In the past two months, more than half a dozen mass graves have been found in Iraq, at least half of them in Baghdad. At one site discovered in late November, in a yard in Baghdad's Saydiya neighborhood, bodies and their severed heads were buried in two separate holes, according to a source at the Ministry of Interior who isn't authorized to speak on the record. An additional 16 bodies were found buried in a ditch north of Baghdad last Thursday. Dumping bodies is nothing new in Iraq: Saddam Hussein filled mass graves with tens of thousands of Iraqis. But in the heat of the civil war, militias boldly advertised their slaughter. Bodies—headless, burned, slashed open and perforated with drill holes—were left in plain sight as a message to others. Now, with most Baghdad neighborhoods dominated by one sect or the other, the death squads can afford to be more subtle in their killing. "Many militia groups just make people disappear," says Hicham Hassan, a spokesman for the International Committee of the Red Cross.
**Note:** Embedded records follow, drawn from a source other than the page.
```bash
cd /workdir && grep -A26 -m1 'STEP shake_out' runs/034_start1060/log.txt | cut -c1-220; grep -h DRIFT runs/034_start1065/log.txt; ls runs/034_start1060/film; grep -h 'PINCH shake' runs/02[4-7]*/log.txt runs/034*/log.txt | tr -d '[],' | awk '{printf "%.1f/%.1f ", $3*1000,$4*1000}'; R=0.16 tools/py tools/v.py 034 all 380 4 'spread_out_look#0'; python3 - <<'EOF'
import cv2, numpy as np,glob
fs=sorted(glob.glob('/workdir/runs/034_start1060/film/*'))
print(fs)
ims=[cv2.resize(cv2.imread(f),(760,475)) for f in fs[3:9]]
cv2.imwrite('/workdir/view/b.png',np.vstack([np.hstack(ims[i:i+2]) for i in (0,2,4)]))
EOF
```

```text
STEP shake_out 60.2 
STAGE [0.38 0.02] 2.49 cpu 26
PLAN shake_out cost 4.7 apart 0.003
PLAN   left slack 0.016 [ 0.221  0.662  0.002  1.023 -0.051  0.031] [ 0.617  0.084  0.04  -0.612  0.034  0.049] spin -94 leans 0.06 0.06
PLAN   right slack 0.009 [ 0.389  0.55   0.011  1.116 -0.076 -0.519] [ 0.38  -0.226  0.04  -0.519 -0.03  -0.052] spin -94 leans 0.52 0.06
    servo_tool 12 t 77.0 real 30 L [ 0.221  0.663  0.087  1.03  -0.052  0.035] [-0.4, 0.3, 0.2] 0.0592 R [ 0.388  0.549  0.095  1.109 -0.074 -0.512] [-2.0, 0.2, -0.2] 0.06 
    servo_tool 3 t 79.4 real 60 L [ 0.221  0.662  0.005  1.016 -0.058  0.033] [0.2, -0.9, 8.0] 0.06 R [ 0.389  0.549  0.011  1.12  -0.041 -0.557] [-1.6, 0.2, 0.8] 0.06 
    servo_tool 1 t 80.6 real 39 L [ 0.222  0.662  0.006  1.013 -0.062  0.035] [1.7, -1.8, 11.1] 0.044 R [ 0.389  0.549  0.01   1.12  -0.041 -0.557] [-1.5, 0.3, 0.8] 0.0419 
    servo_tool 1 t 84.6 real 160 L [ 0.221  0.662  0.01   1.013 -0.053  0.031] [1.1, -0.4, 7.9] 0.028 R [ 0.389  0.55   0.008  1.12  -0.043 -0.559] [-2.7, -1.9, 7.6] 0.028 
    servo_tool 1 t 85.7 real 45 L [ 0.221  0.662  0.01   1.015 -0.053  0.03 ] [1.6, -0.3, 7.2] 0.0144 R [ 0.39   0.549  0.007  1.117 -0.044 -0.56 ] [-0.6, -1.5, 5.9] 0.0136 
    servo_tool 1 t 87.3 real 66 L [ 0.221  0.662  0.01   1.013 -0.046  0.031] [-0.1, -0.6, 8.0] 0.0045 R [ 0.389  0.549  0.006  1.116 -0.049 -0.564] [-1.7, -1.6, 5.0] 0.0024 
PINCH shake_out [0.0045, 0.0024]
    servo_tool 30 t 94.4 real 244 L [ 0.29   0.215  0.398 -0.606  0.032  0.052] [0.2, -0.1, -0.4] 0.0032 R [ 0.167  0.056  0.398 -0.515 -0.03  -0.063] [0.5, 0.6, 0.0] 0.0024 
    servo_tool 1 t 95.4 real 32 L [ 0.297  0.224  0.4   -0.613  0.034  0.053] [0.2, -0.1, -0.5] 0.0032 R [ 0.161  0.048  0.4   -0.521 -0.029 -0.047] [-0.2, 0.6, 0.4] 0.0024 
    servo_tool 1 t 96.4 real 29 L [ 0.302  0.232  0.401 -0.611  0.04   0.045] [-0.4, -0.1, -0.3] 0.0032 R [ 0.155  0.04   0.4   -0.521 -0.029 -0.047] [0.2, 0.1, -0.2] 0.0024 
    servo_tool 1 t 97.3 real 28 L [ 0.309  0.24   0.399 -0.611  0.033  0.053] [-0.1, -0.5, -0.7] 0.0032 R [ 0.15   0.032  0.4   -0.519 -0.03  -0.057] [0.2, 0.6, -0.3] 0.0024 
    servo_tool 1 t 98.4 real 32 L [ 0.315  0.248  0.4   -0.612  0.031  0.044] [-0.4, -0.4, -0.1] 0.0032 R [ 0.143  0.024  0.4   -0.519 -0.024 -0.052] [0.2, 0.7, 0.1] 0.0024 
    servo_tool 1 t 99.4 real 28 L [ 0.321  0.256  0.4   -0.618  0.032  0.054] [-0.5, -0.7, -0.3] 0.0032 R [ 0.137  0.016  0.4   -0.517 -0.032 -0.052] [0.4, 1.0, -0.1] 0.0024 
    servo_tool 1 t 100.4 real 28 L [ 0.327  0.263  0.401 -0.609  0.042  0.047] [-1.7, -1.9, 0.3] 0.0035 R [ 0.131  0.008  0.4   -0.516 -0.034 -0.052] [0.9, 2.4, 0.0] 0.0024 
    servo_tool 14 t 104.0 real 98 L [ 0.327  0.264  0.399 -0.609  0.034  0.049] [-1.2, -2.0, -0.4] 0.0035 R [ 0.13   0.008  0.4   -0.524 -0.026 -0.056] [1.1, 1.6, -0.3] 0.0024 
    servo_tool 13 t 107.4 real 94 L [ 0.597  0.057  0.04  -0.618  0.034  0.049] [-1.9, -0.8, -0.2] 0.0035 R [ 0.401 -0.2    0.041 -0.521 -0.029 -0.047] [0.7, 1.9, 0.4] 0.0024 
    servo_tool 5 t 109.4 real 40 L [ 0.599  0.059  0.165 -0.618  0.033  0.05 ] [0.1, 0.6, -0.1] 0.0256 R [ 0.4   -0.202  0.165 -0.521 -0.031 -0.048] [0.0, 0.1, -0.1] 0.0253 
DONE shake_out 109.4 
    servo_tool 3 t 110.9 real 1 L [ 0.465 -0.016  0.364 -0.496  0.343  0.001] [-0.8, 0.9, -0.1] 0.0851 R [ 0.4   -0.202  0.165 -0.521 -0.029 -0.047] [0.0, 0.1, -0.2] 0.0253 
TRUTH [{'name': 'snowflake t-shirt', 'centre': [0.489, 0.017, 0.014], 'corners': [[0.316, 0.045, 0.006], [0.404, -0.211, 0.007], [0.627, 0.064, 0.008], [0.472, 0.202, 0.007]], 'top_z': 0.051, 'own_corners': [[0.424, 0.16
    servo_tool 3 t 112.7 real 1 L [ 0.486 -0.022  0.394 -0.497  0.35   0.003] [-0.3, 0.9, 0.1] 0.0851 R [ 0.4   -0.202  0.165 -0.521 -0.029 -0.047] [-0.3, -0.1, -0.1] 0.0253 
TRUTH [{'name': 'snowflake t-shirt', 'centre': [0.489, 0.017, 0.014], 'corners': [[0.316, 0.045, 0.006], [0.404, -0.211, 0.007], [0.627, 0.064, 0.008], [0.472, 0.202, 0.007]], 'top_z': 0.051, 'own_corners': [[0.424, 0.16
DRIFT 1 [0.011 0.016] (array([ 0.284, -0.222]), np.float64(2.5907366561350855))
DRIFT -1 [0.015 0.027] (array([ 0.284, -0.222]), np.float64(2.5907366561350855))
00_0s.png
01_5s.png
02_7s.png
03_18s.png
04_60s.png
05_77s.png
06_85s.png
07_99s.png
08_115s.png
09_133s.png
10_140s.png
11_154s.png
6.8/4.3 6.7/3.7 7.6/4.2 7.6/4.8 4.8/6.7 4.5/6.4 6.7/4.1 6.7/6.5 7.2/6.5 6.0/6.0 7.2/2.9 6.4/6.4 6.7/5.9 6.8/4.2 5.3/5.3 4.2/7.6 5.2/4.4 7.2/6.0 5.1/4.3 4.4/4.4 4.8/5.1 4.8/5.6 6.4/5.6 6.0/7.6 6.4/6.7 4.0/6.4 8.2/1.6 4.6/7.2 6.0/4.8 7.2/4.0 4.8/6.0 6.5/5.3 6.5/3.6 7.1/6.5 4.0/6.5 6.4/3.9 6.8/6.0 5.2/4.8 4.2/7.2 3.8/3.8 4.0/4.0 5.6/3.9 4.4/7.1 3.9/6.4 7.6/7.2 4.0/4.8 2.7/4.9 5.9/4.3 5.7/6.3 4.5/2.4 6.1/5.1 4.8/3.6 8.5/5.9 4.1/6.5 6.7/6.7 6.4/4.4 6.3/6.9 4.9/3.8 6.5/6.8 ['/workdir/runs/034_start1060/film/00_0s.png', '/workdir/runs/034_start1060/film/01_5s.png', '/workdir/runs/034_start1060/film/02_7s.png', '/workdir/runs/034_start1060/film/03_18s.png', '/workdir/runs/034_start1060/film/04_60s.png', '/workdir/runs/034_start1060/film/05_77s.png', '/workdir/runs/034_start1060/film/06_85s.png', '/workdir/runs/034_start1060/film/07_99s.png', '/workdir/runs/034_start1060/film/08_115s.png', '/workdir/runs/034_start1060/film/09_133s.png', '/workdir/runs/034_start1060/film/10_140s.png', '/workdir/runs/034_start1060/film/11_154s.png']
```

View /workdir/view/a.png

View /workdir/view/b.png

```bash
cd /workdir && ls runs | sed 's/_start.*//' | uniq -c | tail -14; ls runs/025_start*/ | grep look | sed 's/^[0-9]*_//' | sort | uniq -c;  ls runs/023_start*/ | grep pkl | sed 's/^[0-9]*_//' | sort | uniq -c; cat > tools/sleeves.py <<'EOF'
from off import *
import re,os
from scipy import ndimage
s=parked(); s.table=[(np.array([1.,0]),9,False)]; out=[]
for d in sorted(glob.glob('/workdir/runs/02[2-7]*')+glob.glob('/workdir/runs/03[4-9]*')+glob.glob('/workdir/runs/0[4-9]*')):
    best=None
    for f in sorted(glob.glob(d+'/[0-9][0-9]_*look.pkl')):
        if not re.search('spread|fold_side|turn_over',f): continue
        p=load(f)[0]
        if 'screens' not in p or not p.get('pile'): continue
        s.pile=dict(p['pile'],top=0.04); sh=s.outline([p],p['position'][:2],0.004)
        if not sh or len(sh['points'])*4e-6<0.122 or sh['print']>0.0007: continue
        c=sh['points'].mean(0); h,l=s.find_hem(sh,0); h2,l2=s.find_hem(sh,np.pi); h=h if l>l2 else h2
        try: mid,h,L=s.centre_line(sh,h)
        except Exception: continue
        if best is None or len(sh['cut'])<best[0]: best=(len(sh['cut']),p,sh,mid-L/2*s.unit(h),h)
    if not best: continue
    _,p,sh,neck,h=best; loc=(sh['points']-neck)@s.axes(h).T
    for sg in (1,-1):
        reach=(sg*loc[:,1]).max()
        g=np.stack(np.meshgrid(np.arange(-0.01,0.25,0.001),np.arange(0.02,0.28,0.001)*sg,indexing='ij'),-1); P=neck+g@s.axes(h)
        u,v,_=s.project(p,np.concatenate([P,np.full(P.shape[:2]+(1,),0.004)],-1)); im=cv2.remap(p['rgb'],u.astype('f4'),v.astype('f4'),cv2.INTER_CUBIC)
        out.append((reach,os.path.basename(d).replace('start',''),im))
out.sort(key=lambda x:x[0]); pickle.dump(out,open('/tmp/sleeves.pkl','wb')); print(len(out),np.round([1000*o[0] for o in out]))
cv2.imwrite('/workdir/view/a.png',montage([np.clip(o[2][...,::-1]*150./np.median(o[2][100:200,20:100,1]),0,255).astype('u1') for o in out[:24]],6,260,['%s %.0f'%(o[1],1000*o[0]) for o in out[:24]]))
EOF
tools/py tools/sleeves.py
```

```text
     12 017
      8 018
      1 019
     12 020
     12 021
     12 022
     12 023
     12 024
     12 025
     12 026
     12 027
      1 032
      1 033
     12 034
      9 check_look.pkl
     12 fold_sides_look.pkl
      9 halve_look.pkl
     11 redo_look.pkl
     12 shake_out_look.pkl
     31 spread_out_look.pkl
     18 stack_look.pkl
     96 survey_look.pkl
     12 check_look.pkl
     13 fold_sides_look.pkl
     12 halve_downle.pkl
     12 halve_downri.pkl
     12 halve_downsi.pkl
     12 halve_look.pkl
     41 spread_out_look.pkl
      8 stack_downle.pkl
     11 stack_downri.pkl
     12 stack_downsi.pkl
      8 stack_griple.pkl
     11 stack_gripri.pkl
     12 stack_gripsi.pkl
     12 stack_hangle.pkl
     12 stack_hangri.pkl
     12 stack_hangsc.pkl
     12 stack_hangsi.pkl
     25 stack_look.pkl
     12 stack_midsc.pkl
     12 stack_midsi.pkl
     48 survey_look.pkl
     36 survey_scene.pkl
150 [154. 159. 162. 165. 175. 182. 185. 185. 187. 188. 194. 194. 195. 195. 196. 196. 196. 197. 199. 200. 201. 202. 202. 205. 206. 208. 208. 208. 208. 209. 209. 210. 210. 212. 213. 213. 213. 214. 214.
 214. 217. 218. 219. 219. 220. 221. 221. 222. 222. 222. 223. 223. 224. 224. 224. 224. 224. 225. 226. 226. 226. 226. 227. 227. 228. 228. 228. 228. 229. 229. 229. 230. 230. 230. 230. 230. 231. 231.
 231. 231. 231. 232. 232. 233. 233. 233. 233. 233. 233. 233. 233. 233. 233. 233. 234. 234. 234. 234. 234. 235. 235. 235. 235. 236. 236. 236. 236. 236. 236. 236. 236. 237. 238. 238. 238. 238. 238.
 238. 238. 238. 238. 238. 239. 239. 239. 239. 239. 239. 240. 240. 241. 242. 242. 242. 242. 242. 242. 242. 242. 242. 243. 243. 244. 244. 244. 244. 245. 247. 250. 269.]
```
The strategy also reflects some positive developments in Baghdad. With many more U.S. and Iraqi troops out on the streets, killers cannot be as brazen as before. Saber Dulaimi, a stocky 27-year-old—who declined to give his real name for security reasons—belongs to one of the local Sunni militias that have signed up to work with the Americans in west Baghdad. One month ago, a handful of his comrades roared up to his checkpoint in a green Daewoo sedan and white Toyota pickup. In the back of the sedan two men—from a Shiite militia—were tied up. In the back of the pickup were two bodies. "We were expecting an American patrol at any time," says Dulaimi. His commander ordered the men to hide the bodies, fast. They threw the corpses in a narrow, dry ditch on the outskirts of their neighborhood, and covered them lightly with dirt and leaves. A month has passed and none of the militiamen has heard about the bodies again.

Most of the recent graves have been found in places where security has improved. In provinces like Anbar and Diyala, U.S. troops have discovered graves as they've pushed into territory once controlled by Al Qaeda in Iraq. In Baghdad, locals returning to their old neighborhoods have pinpointed sites by the smell of rotting bodies. "Militias may change their tactics and put in plans to counter our plans," says Muhammad Askari, spokesman for the Ministry of Defense, when asked about fighters' hiding bodies. "But they can't match our capabilities." Certainly, there's no way to quantify exactly how widespread a trend this may be.

But that's the problem with Baghdad's new calm, too—no one is sure how real it is. No Iraqi ministry keeps overall track of missing people. Aid workers say that Iraqi civilians often turn to their neighbors or local organizations, or body hunters like Sowadi, before asking the police for help. Sowadi, for one, says he must now range farther afield, to Karbala and Najaf, to find good info. One recent tip-off led him to two shallow graves in Shola, a Baghdad neighborhood controlled by the Mahdi Army. A policeman friend helped him dig up the bodies, but they weren't the two young men he was looking for. "Now it's become very hard to collect information," says Sowadi. "Some of my friends have abandoned this job." If only they had quit because they were no longer needed.